Gender bias, unsafe campus led to BHU protests: NCW

He probe comes after a student was allegedly sexually harassed on her way to the hostel on the campus on September 21

Varanasi : YEARS OF gender discrimination and an unsafe campus triggered protests by women students at Banaras Hindu University (BHU) last month, even as Vice-Chancellor Girish Chandra Tripathi’s “mistake” to call the police twice to the campus resulted in the incident blowing up, the National Commission for Women (NCW) said on Friday. Following its daylong inquiry at the BHU, the NCW claimed that some practices like unequal curfew timings for women hostelers will be soon done away with. The probe comes after a student was allegedly sexually harassed on her way to the hostel on the campus on September 21. Massive protests were held at the university the day after, with the Varanasi police resorting to lathicharge women to disperse them.

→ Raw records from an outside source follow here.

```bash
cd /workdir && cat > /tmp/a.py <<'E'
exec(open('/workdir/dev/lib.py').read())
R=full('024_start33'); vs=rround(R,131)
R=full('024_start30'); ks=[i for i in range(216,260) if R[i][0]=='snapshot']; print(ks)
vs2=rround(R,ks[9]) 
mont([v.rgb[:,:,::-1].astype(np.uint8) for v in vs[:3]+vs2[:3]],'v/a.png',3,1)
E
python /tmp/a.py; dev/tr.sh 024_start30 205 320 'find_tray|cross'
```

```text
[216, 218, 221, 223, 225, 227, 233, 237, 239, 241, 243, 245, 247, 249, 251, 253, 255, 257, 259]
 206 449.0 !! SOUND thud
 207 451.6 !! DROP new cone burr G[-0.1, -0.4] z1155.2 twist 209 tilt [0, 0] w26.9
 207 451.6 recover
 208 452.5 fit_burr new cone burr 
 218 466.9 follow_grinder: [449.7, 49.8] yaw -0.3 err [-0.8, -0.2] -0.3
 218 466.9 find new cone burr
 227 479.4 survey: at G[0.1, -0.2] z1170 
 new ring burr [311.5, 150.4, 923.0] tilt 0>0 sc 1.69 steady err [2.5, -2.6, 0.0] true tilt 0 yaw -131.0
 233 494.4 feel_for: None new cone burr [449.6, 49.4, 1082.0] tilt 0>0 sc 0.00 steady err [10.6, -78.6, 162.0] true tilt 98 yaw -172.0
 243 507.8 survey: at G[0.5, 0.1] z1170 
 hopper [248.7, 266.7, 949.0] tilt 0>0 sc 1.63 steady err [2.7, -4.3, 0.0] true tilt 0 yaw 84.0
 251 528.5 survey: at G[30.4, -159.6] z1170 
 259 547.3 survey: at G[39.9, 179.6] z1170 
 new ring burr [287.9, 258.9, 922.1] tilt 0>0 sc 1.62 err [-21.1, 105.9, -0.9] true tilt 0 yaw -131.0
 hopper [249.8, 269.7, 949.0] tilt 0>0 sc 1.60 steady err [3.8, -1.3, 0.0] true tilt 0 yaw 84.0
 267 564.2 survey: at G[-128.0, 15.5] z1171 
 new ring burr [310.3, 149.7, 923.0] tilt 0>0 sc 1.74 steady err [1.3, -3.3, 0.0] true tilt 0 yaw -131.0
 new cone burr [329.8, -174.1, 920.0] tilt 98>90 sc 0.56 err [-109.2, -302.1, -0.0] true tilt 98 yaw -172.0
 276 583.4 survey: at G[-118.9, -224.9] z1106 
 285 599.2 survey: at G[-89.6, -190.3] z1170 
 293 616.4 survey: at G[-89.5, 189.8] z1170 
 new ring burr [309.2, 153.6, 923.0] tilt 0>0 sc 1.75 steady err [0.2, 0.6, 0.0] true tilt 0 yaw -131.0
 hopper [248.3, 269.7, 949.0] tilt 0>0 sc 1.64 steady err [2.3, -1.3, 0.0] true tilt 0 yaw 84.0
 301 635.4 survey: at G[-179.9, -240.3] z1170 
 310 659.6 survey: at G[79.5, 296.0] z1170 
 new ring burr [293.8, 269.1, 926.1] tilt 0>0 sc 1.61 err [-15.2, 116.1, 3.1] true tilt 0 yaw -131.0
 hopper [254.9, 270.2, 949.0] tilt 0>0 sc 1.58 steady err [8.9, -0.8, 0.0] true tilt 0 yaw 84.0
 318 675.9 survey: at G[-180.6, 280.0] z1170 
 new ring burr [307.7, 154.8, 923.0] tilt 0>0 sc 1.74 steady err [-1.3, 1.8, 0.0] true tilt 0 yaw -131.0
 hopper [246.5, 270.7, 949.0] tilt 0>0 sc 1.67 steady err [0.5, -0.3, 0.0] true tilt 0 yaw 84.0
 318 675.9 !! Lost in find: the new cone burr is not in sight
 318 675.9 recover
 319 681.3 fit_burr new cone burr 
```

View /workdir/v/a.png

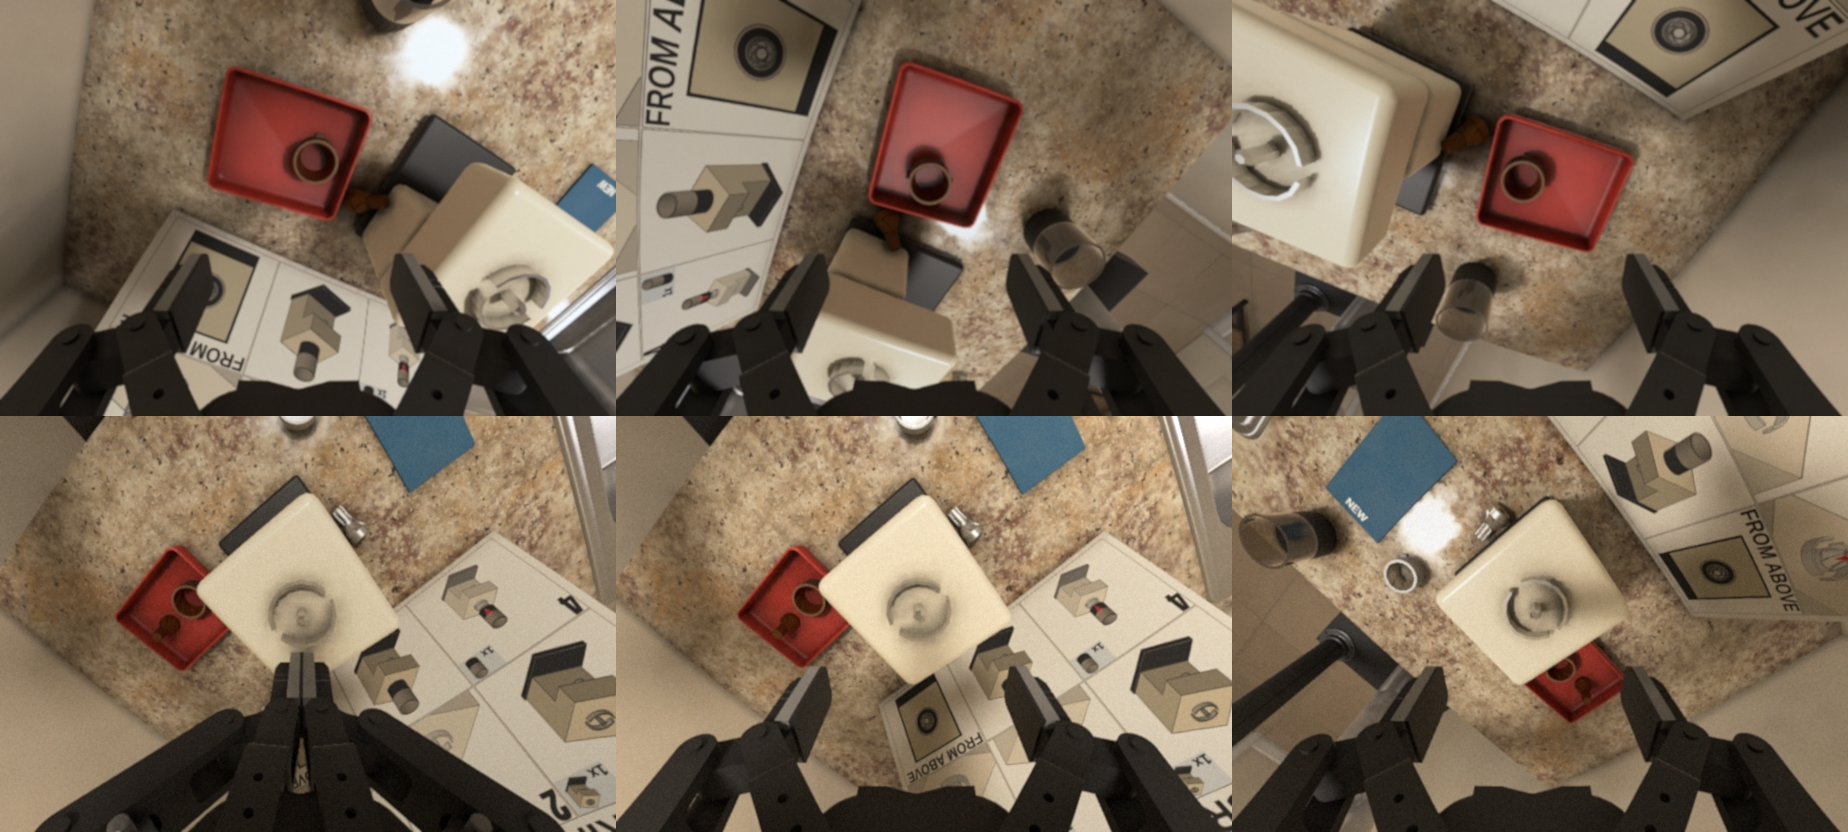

Acting NCW chairperson Rekha Sharma said, “I spoke to many students on the campus and in hostels during my six-hour inquiry. I found that the protest last month was triggered because of resentment simmering for years among female students.” “We will submit our report in a week, in which we have made recommendations to the university to do away with gender discriminatory practices like different curfew times for women and men staying on the campus. Curfew timings will soon be made uniform…. I have discussed this with the university,” she added.

Sharma said the central library should be open throughout the day instead of being shut in the evening. Referring to women students not being served non-vegetarian food on the campus, she added that they should be served the same food as their male counterparts. “Every female student I spoke to said she feels insecure and there is rampant eve-teasing on the campus. I have spoken to the police and the BHU for increasing security personnel and CCTV cameras… Also, non-students who stay in hostels on the campus will be asked to leave because I was told they are known to cause trouble,” Sharma said.

Maintaining that the “V-C’s mistake” led to the mishandling of the situation, she said: “He repeatedly called police during the two days of protests. I know who called the police to the campus but I do not know who ordered the lathicharge. That is for the police to decide… and also what kind of pressure they were facing when they acted on the spur of the moment.”